Componentes químicos obtidos a partir de microalgas, mas também de macroalgas, bactérias e fungos marinhos são utilizados na indústria como conservantes naturais, pigmentos, estabilizantes, espessantes e ligantes, assim como suplementos alimentares e prebióticos.
As enzimas de fungos marinhos podem ainda ser usadas para limpar solos poluídos com cobre e zinco e para descolorir tecidos ou papel.

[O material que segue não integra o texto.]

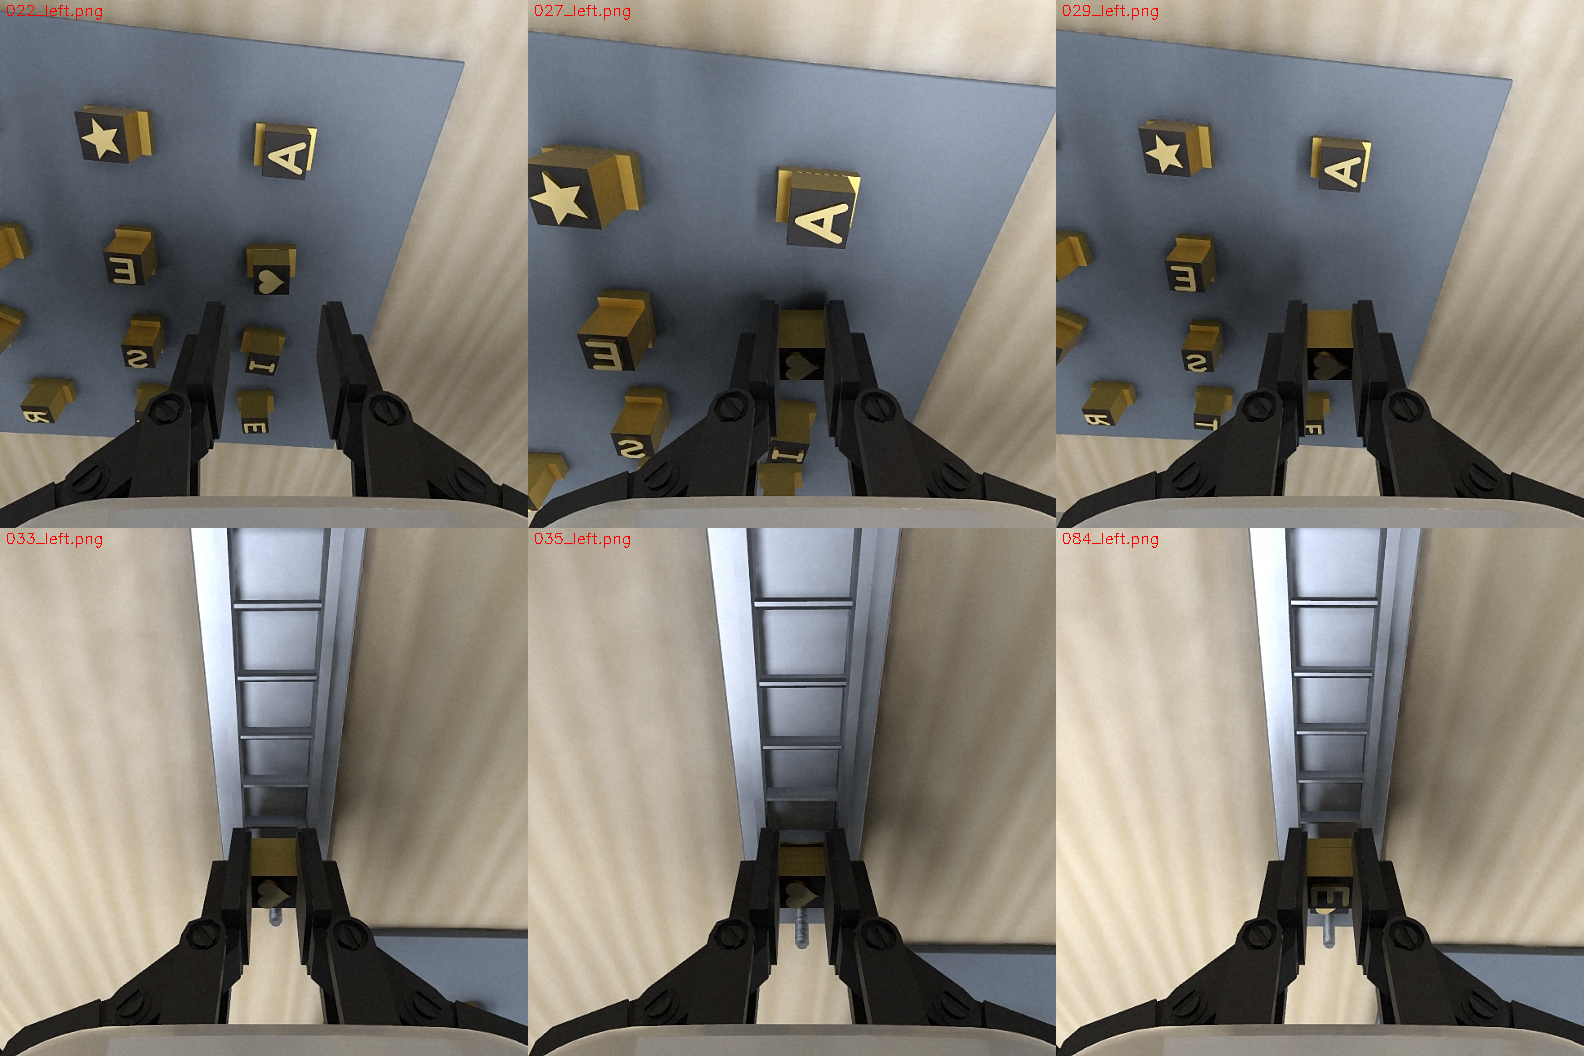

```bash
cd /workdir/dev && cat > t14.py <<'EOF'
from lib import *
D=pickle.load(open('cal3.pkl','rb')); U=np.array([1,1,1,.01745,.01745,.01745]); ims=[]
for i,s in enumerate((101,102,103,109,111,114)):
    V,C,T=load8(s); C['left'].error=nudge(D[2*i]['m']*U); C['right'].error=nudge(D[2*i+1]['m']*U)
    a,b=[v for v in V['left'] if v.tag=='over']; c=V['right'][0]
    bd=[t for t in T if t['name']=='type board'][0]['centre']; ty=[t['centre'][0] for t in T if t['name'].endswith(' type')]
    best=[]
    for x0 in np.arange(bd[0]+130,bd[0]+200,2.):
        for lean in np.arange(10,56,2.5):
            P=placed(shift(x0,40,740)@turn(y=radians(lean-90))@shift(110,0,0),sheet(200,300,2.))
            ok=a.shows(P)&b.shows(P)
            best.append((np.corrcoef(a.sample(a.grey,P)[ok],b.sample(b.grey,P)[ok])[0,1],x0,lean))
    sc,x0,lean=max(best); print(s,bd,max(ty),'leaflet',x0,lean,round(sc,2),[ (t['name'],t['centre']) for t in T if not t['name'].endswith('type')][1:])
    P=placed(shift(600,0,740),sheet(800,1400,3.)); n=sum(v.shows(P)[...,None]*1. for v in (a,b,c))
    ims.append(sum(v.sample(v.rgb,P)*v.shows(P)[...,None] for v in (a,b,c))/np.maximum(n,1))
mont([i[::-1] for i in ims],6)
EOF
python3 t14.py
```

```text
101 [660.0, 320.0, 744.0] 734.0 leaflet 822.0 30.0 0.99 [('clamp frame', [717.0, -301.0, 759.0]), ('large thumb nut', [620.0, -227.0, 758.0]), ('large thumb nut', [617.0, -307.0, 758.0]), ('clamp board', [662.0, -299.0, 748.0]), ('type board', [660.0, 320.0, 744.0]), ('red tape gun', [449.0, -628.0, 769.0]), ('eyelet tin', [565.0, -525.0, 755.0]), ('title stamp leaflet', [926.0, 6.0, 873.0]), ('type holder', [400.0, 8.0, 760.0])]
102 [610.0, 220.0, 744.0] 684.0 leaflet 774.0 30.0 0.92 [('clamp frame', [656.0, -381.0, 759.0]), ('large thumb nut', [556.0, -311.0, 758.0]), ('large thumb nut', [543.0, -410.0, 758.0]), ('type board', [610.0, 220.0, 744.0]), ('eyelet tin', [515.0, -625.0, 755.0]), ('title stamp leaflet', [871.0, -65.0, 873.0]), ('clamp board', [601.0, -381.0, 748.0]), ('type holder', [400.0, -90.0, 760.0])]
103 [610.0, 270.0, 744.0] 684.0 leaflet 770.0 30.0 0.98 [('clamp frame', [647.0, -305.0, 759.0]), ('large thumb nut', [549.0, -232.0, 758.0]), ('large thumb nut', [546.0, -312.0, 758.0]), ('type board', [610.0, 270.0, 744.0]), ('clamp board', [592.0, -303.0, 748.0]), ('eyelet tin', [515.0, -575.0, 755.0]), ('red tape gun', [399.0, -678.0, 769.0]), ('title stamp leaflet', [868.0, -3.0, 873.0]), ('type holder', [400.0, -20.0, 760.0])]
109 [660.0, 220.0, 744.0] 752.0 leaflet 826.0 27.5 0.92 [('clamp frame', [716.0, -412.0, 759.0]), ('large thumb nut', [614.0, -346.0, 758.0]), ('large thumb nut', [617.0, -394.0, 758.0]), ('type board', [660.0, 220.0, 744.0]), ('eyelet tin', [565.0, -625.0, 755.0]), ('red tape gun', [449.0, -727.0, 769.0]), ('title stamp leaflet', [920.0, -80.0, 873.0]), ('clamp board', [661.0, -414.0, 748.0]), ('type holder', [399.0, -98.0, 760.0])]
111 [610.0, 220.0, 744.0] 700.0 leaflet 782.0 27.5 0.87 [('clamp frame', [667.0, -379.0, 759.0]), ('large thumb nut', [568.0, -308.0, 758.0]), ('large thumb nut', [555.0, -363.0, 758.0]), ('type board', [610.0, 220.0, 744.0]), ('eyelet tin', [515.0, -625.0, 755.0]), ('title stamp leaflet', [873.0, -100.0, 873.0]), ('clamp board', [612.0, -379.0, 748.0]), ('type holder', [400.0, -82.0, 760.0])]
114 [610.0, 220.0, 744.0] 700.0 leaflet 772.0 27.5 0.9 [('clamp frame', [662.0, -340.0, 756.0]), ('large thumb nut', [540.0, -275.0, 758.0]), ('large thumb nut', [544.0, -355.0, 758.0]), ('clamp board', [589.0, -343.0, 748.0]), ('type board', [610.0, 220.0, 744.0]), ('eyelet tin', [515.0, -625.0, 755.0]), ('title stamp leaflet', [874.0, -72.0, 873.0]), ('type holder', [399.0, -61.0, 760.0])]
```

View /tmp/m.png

Limpas, tratadas, secas e moldadas, as macroalgas podem ser utilizadas como talheres descartáveis, sendo que várias substâncias nelas contidas são úteis para produzir materiais de embalagem, substituindo o plástico.
Há ainda o quitosano, substância que pode encontrar-se no esqueleto dos crustáceos e que tem propriedades cicatrizantes e protege as sementes e folhas de plantas de ataques microbianos.
Os cientistas estão cientes de que certos microrganismos marinhos produzem enzimas que podem decompor plásticos e outros materiais sintéticos à base de petróleo, mas a extensão dessa decomposição e a forma como esses processos podem ser utilizados no combate à poluição ainda estão a ser estudados.
Neste “mundo submerso” há algas, corais, ouriços-do-mar, conchas, medusas, esponjas e mexilhões que têm enzimas, lípidos, pigmentos, minerais e materiais cerâmicos que podem vir a ser aproveitados na produção de novos materiais com aplicação médica, nomeadamente para implantes ósseos e válvulas cardíacas artificiais.